On a glissé dans l’obscurité, croisé un renard, échangé quelques mots de chicane - la tension qui relâche sans doute - puis on est arrivés. Un beau chalet de bardeaux de cèdre avec une forme de bateau retourné nous attendait au bout d’une piste de terre rouge. On a déchargé les affaires de la voiture le soir-même. Les cartons ne sont pas défaits et attendent la prochaine maison. On ne veut pas envahir le petit chalet loué. Toutes nos affaires tiennent empaquetées et entassées dans une seule pièce. Il faut dire qu’on a fait du Marie Kondo en titi. Et des heureux aussi. On a donné, vendu à du monde, et laissé au fils de Mario de quoi partir en appartement. J’ai une commode en souvenir, Mario un coffre en cèdre. Plus notre lit. Ensuite, ce sont des cartons de cuisine et de matos technologique surtout. Nos fringues, mon cadre de mamie, notre néon de mariage et des livres dont je n’ai pas su me défaire. On est là, la face au vent, avec des fois de la pluie, des fois du soleil, confinés mais heureux, dans cette «salle d’attente» en passe de plonger dans un nouveau quotidien.

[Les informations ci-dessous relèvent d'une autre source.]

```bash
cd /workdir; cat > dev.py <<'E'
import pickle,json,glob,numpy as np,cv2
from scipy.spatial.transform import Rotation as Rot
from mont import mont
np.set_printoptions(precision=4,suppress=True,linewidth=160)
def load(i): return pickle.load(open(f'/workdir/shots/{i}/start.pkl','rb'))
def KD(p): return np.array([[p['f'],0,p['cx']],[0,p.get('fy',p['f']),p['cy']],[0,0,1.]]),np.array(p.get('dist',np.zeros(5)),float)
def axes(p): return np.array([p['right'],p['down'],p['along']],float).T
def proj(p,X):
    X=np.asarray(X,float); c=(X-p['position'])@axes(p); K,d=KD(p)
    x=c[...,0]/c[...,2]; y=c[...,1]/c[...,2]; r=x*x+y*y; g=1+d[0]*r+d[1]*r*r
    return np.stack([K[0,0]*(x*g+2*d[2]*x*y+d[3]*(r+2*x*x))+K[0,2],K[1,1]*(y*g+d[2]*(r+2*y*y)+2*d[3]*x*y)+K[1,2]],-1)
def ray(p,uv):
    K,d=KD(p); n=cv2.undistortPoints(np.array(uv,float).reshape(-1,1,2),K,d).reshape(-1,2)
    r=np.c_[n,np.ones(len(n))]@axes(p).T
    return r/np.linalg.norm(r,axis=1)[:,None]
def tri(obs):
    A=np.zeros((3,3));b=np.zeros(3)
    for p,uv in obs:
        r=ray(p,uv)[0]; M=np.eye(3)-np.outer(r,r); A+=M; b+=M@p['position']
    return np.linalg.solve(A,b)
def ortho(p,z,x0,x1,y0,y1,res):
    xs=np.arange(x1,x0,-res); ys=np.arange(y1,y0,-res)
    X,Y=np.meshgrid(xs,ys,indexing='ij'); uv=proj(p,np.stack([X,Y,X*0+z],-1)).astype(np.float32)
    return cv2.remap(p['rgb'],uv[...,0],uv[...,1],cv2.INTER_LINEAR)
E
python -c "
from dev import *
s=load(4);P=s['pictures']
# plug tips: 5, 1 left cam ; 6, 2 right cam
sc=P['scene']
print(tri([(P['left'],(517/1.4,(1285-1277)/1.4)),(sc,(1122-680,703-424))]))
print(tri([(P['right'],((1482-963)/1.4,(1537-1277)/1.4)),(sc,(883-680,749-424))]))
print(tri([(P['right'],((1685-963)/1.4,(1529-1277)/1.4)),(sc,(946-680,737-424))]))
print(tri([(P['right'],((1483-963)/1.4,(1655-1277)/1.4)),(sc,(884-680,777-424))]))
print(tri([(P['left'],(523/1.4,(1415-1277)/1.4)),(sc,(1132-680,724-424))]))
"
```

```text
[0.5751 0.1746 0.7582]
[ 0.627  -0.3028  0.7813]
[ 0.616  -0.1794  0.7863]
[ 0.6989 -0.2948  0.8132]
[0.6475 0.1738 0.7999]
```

Moments d’une vie en transition

Ici pas de COVID, la période de confinement est stricte et le gouvernent au courant. Le département de santé publique nous appelle chaque jour. La dame a une voix chaleureuse malgré la mécanique de ses questions. Elle est aimable. Tout va bien merci. On attend, on travaille du chalet avant de pouvoir explorer. Dans ma vie d’adulte, j’ai vécu sur plusieurs continents et différents fuseaux horaires avec l’aisance d’un oiseau migrateur. L’hirondelle de ma mamie, à ceci près que je n’obéis pas aux saisons: c’est le goût de l’horizon, que je cherche comme un trésor sans carte. Quatre ans de vie dans le bungalow de la Rive-Sud de Montréal, avec ses rêves, ses joies, ses jolis projets réalisés. On s’est marié, on a bâti Lebon Trait d’union. Ça aurait fait 4 ans en novembre. Ça faisait longtemps que l’envie de poser mes valises ailleurs avait commencé à me tarauder, alors PEI, nous voilà.

Partir à deux et non plus avec deux valises

Mario n’avait pas cette urgence. Il aurait pu rester encore un peu, 11 ans et beaucoup de souvenirs dans sa première maison, sa maison a lui, achetée après son divorce pour rester proche des enfants, entre leur école et chez leur mère. Mais il n’a pas hésité. À peine les dernières planches de la terrasse clouées, la maison était en vente. Des montagnes russes d’émotions avant de tomber sur Manon qui reprend la maison comme un flambeau. Tout le monde est content. Je serais partie. En fait, si ce n’était de mon mari, je ne serais pas restée autant de temps à Longueuil. Cette phrase est singulière quand je la relis, elle s’imprime plus encore en moi. On a uni nos destins, un jour heureux d’octobre 2019. Depuis on reste ou on part, mais on le fait ensemble. Ça m’a permis de voir que l’important, toute nomade que je suis, ce n’est ni la destination ni le voyage, mais plutôt la compagnie qui fait le chemin avec moi.